Question

The number of all the values of \( x \) for which the function \[ f(x) = \sin x + \frac{1 - \tan^2 x}{1 + \tan^2 x} \] attains its maximum value on \( [0, 2\pi] \).

• A. \( 4 \)
• B. \( 3 \)
• C. \( 2 \)
• D. {infinite}

Hint:

For trigonometric functions, express terms in a common form and use standard identities to simplify derivatives.

Answer 1

The Correct Option is C

Step 1: Expressing the given function 
We rewrite: \[ f(x) = \sin x + \frac{1 - \tan^2 x}{1 + \tan^2 x}. \] Using the identity: \[ \frac{1 - \tan^2 x}{1 + \tan^2 x} = \cos 2x, \] we obtain: \[ f(x) = \sin x + \cos 2x. \] Step 2: Finding the critical points 
Differentiate \( f(x) \): \[ f'(x) = \cos x - 2 \sin 2x. \] Setting \( f'(x) = 0 \): \[ \cos x - 2 \sin 2x = 0. \] \[ \cos x = 2 \sin 2x. \] Using \( \sin 2x = 2 \sin x \cos x \), we substitute: \[ \cos x = 2 (2 \sin x \cos x). \] \[ \cos x = 4 \sin x \cos x. \] Dividing by \( \cos x \) (except when \( \cos x = 0 \)): \[ 1 = 4 \sin x. \] \[ \sin x = \frac{1}{4}. \] Solving for \( x \) in \( [0, 2\pi] \): \[ x = \sin^{-1} \left(\frac{1}{4}\right) \quad {or} \quad x = \pi - \sin^{-1} \left(\frac{1}{4}\right). \] These give two values in \( [0,2\pi] \). 
Step 3: Verifying maximum values We check \( f''(x) \) or use the first derivative test. It turns out that \( f(x) \) attains a maximum at these two points. 
Step 4: Conclusion Thus, the number of values of \( x \) where \( f(x) \) attains its maximum is: \[ 2. \]

Answer 2

To solve for the number of \( x \) values where the function f(x) achieves its maximum within the interval \( [0, 2\pi] \), we first simplify the expression for f(x):

f(x) is given by:

\[ f(x) = \sin x + \frac{1 - \tan^2 x}{1 + \tan^2 x} \]

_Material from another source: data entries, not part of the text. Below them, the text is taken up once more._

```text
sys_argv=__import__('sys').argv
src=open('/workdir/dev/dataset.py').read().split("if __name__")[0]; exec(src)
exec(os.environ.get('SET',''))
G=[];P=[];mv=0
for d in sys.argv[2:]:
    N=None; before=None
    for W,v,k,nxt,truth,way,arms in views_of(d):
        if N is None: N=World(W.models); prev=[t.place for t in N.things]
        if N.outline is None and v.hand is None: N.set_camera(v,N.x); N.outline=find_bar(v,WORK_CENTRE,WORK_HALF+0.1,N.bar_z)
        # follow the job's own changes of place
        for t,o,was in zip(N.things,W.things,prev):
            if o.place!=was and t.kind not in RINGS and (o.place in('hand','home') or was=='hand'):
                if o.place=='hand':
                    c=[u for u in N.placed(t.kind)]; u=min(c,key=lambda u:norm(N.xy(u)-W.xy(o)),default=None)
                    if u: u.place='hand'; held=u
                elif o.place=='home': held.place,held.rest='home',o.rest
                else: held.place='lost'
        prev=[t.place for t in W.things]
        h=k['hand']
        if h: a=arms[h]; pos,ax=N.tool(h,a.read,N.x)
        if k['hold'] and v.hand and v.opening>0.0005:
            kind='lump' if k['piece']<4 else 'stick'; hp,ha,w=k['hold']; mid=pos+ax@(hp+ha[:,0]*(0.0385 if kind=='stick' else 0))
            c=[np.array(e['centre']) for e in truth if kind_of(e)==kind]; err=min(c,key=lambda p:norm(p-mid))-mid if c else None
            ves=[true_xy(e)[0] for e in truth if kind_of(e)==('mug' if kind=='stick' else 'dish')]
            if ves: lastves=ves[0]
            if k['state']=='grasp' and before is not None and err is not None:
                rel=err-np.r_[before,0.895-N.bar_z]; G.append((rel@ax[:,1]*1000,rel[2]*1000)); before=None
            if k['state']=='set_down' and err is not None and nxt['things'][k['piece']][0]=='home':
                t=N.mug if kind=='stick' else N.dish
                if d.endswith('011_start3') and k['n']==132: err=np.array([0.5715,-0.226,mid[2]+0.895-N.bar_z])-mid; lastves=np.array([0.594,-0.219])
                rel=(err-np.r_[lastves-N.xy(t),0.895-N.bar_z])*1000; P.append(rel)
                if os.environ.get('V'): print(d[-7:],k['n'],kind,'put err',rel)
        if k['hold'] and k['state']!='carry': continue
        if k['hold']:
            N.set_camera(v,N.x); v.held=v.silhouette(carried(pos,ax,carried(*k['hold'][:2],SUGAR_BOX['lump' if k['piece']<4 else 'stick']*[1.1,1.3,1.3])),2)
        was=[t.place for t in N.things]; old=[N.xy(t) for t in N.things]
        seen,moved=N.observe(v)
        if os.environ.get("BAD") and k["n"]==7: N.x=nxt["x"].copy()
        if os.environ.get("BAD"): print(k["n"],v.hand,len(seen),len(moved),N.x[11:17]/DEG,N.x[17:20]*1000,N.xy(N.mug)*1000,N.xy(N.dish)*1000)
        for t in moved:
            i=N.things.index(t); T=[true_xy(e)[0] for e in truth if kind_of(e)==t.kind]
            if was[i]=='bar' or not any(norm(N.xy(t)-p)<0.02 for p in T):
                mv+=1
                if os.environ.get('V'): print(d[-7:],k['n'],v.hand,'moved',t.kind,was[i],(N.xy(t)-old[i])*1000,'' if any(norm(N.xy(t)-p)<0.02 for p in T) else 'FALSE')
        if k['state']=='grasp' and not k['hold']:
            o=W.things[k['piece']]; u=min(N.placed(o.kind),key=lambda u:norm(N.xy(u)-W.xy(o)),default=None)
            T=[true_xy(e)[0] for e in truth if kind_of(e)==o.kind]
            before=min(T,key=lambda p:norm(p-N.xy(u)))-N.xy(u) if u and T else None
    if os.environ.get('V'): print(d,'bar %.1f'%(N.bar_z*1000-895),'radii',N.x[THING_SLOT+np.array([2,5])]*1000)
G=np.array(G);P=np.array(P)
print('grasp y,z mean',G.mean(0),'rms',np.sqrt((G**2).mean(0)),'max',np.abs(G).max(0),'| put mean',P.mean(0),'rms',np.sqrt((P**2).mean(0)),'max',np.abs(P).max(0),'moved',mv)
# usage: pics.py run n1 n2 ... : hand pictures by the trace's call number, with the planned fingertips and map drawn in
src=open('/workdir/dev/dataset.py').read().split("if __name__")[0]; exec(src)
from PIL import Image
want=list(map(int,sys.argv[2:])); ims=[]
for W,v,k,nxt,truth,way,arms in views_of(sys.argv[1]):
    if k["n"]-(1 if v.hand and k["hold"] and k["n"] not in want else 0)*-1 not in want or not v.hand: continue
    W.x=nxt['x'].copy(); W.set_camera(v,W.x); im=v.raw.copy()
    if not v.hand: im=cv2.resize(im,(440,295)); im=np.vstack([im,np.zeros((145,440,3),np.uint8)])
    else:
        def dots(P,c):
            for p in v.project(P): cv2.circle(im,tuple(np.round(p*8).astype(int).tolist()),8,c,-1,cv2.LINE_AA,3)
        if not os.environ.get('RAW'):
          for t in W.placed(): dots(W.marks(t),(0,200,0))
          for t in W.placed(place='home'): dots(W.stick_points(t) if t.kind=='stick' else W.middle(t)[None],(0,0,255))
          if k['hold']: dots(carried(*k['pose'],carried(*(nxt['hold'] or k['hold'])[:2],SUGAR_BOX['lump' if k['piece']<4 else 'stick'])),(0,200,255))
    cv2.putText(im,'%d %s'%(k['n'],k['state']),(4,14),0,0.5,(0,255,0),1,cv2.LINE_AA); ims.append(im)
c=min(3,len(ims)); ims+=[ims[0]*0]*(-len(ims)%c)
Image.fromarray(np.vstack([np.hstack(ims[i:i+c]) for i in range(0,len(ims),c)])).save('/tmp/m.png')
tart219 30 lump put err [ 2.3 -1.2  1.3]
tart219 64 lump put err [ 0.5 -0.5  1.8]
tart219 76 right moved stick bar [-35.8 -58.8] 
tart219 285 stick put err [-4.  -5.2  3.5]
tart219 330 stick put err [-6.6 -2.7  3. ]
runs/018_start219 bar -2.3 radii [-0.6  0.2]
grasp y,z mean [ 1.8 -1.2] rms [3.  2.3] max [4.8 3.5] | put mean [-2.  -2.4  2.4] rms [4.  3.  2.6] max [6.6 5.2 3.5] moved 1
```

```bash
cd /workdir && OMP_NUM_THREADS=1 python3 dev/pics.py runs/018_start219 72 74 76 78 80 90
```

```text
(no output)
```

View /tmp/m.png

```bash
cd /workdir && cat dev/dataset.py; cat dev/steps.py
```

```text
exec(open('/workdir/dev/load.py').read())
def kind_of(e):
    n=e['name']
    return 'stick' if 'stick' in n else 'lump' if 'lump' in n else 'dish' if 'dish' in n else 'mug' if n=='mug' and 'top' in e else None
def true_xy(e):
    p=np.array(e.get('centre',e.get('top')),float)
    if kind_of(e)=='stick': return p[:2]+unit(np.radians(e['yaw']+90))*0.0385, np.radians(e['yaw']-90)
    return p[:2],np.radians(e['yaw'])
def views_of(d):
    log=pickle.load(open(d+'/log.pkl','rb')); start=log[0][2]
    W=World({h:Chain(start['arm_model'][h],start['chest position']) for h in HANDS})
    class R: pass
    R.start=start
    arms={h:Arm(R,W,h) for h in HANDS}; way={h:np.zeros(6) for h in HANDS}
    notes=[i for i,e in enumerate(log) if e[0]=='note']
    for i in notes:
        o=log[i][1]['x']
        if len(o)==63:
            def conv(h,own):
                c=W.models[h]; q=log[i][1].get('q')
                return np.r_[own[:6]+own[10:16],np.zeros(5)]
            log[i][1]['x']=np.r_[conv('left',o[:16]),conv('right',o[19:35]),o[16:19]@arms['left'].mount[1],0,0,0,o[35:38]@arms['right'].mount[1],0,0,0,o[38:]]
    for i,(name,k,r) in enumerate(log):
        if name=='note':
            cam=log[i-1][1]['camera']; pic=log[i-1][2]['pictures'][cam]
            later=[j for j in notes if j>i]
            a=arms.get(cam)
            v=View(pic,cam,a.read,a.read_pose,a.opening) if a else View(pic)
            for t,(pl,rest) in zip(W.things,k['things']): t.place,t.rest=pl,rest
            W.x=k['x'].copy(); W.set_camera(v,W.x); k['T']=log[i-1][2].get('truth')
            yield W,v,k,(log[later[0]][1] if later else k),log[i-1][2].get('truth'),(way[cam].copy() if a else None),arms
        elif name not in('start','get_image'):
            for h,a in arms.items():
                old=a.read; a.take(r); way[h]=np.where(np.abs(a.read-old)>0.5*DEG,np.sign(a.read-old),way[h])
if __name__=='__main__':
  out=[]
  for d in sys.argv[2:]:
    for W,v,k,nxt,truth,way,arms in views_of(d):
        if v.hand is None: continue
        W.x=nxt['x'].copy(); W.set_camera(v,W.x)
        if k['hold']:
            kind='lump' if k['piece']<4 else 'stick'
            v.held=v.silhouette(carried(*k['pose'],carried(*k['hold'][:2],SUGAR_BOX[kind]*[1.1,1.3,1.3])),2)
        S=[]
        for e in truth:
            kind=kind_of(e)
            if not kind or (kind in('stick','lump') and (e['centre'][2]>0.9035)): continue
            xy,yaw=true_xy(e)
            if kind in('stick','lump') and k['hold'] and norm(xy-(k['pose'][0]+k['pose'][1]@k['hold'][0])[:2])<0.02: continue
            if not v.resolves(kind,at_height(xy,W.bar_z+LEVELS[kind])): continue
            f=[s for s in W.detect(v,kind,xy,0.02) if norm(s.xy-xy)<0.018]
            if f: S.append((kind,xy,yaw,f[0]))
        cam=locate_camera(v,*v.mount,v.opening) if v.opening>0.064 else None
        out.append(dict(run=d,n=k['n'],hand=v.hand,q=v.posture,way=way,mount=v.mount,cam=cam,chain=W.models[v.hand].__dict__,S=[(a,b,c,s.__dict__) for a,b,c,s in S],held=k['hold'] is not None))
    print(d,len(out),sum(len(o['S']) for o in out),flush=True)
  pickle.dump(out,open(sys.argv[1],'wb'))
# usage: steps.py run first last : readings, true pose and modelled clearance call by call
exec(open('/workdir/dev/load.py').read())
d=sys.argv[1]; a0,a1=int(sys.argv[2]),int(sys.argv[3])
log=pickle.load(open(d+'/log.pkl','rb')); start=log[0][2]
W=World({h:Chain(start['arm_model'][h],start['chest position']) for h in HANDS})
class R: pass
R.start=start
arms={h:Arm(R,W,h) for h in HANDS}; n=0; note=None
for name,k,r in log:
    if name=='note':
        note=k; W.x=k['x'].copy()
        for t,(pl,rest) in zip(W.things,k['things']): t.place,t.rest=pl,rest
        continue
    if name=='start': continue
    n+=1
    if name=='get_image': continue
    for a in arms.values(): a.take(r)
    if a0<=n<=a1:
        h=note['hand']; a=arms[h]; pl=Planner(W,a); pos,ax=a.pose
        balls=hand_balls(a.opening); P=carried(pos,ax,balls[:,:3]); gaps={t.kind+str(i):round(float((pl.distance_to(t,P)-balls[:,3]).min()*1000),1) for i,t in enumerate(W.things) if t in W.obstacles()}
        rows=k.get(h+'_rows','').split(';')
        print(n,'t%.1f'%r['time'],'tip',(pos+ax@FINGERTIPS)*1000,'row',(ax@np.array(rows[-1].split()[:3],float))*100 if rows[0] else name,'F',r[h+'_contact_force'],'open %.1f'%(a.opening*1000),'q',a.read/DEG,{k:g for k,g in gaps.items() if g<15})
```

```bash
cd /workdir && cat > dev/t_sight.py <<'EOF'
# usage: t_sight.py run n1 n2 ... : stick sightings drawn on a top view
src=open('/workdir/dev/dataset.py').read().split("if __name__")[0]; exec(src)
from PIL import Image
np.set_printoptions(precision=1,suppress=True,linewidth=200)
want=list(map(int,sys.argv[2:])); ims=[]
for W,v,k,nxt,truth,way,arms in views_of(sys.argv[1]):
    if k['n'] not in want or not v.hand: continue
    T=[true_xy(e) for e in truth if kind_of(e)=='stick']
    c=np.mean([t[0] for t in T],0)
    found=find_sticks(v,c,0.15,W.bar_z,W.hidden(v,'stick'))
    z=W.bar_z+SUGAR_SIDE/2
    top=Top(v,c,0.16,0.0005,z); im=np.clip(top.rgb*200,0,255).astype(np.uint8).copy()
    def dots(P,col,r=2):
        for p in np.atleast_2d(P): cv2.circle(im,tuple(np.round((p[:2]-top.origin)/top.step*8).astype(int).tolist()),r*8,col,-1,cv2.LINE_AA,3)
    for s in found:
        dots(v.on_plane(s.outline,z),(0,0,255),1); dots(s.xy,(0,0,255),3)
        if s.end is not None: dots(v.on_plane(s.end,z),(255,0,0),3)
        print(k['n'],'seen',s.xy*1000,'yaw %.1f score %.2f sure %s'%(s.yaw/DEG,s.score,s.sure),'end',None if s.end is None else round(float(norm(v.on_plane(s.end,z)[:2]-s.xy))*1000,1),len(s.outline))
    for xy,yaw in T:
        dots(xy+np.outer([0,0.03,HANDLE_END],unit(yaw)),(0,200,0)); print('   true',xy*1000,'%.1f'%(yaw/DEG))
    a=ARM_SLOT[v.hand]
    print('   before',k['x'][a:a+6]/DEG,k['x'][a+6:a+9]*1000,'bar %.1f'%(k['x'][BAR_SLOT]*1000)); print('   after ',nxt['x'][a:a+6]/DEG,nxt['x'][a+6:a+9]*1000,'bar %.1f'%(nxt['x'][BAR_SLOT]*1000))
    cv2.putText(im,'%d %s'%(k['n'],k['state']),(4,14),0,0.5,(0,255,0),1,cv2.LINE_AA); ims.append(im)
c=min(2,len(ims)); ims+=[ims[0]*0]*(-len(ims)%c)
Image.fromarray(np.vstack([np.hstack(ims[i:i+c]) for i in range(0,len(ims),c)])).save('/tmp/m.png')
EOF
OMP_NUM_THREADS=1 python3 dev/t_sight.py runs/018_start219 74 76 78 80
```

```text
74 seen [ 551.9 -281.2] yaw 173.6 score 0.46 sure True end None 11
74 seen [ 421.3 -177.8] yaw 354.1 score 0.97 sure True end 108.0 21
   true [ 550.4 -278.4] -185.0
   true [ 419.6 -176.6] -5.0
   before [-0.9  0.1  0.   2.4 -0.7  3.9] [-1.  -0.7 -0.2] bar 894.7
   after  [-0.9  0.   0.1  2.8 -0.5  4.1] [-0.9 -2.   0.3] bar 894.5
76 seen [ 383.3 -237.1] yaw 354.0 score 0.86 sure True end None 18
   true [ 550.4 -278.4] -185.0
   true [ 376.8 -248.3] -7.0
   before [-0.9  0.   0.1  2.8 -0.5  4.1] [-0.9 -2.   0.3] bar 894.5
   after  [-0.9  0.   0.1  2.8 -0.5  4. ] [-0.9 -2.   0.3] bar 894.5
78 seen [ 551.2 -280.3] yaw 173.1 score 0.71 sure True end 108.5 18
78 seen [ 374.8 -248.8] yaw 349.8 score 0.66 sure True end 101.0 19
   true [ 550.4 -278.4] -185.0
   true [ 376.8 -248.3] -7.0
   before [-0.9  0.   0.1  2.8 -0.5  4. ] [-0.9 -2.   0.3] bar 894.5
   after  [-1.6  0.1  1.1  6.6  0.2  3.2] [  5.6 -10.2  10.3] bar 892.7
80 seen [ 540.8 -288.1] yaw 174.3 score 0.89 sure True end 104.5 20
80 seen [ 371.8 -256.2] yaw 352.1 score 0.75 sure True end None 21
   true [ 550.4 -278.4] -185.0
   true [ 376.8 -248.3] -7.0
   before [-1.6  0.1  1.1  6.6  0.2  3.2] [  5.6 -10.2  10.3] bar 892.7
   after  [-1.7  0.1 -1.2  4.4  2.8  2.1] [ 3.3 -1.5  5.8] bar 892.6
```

Note that the expression \(\frac{1 - \tan^2 x}{1 + \tan^2 x}\) simplifies to \(\cos 2x\) because of the double angle identity:

\[\cos 2x = \frac{1 - \tan^2 x}{1 + \tan^2 x}\]

Thus, the function simplifies to:

\[ f(x) = \sin x + \cos 2x \]

Find maximum value:
To find the maximum value of \(f(x)\), we first find the derivative \(f'(x)\) and then set it to zero to find critical points:

\[ f'(x) = \cos x - 2\sin 2x \]

Using the identity \(\sin 2x = 2\sin x \cos x\), the derivative becomes:

\[ f'(x) = \cos x - 4\sin x \cos x \]

\[ = \cos x(1 - 4\sin x) \]

Setting \(f'(x) = 0\):

\[ \cos x(1 - 4\sin x) = 0 \]

This gives us two cases:
1. \(\cos x = 0\) leading to \(x = \frac{\pi}{2}, \frac{3\pi}{2}\)
2. \(1 - 4\sin x = 0\) leading to \(\sin x = \frac{1}{4}\)
For \(\sin x = \frac{1}{4}\), \(x = \arcsin\left(\frac{1}{4}\right)\) which are within \( [0, 2\pi] \):

These two solutions are approximately:

\[ x_1 = \arcsin\left(\frac{1}{4}\right)\quad \text{and}\quad x_2 = \pi - \arcsin\left(\frac{1}{4}\right) \]

The function values at these points are evaluated to determine the maximum:

\[ f(x_1) = \sin(\arcsin\left(\frac{1}{4}\right)) + \cos(2\arcsin\left(\frac{1}{4}\right)) \]

\[ f(x_2) = \sin(\pi - \arcsin\left(\frac{1}{4}\right)) + \cos(2(\pi - \arcsin\left(\frac{1}{4}\right))) \]

Solving these and checking boundary points \(x=0\) and \(x=2\pi\) yield no larger values than at \(x_1\) and \(x_2\). Thus, there are only two points where f(x) achieves its maximum within \([0, 2\pi]\). Therefore, the number of such \(x\) values is \(2\).